La principale évolution vécue dans la distribution automobile depuis 10 ans, consiste en des regroupements de concessions, formant désormais des groupes, même si ces derniers sont encore moins nombreux que les investisseurs détenant une seule affaire. Toutefois, dès qu’une concession est à vendre, c’est un groupe qui la reprend. Et lorsqu’un groupe est cédé, c’est à un autre groupe… pas d’autre solution, à moins de le dépecer en plusieurs parties. Certains disent qu’en 2015, la taille moyenne d’un groupe sera d’environ 15 000 VN. Et rares sont les entités encore mono-marque. Le multimarquisme ne fait plus peur à personne, même plus aux constructeurs, alors qu’il y a une dizaine d’années, représenter plusieurs marques, c’était une petite révolution ! Toutefois, il faut préciser que les différentes concessions d’un groupe peuvent fonctionner de manière totalement autonome.

Qu’apportent les organisations de groupe à leurs clients flottes ?

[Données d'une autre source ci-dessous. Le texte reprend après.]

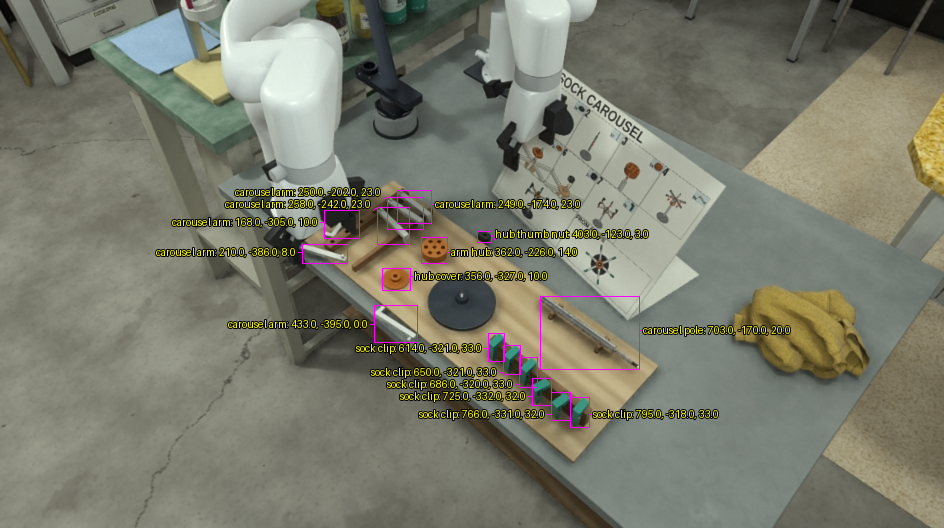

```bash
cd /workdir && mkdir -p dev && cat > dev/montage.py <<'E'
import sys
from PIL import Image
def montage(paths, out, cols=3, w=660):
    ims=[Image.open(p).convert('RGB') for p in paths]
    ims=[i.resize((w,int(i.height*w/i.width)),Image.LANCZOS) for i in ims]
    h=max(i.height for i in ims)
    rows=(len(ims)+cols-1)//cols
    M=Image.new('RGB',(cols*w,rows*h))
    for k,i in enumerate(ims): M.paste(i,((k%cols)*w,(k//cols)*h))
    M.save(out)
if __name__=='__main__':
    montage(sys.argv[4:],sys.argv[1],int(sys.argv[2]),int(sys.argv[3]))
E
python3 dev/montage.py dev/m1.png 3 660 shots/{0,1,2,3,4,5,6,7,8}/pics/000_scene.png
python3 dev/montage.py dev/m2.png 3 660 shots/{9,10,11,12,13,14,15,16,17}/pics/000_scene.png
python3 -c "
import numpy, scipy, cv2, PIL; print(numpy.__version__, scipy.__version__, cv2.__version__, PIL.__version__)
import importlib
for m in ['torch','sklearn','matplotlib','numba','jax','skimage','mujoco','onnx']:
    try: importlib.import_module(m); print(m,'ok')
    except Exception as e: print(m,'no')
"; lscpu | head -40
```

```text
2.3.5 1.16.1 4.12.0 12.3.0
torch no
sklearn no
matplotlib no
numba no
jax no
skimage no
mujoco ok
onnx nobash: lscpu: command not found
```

Beaucoup de distributeurs automobiles ne sont pas encore assez structurés pour répondre à leurs attentes de la façon la plus efficace possible. Les professionnels sont des clients très différents des particuliers, qu’il faut servir autrement, et, puisqu’ils prennent une place croissante, les concessionnaires s’adaptent au fur et à mesure, utilisent, où vont utiliser leurs atouts. Ainsi, le multimarquisme permet- il d’offrir un choix plus large aux sociétés, en n’ayant affaire qu’à un seul interlocuteur. Mais pour cela, il faut créer une superstructure transversale au dessus des marques du groupe, ce que tous ne font pas. On peut, d’autre part, s’attendre à voir un développement des services après-vente exclusivement dédiés aux entreprises, ou encore, la création de centres d’expertise pour les véhicules d’occasion (VO) en retour de location longue durée, etc. Les distributeurs qui développent et développeront de tels services pour les flottes, seront bien placés vis-à-vis d’elles. Et il ne s’agit pas d’énormes investissements, même si la rentabilité des concessions n’est qu’en moyenne de 0,5 % net. Mais les distributeurs ne peuvent et ne doivent pas négliger ce marché croissant des sociétés.

Le phénomène de concentration des distributeurs va-t-il se poursuivre ?

Oui, je le pense, même si les constructeurs ne poussent plus au fusions/absorptions dans leurs réseaux, déjà souvent très concentrés. Prenez Renault par exemple, dont l’ensemble des points de ventes appartient aujourd’hui à 104 investisseurs. Notez, parallèlement, que toutes les marques n’ont pas favorisé la concentration. Certaines ont laissé les choses se faire plus naturellement. C’est d’ailleurs dans leurs réseaux qu’il y aura surtout le plus de mouvements. Mais les groupes vont aussi s’étendre en Europe. C’est déjà le cas avec PGA, qui, en outre, est devenu importateur de Renault en Grèce.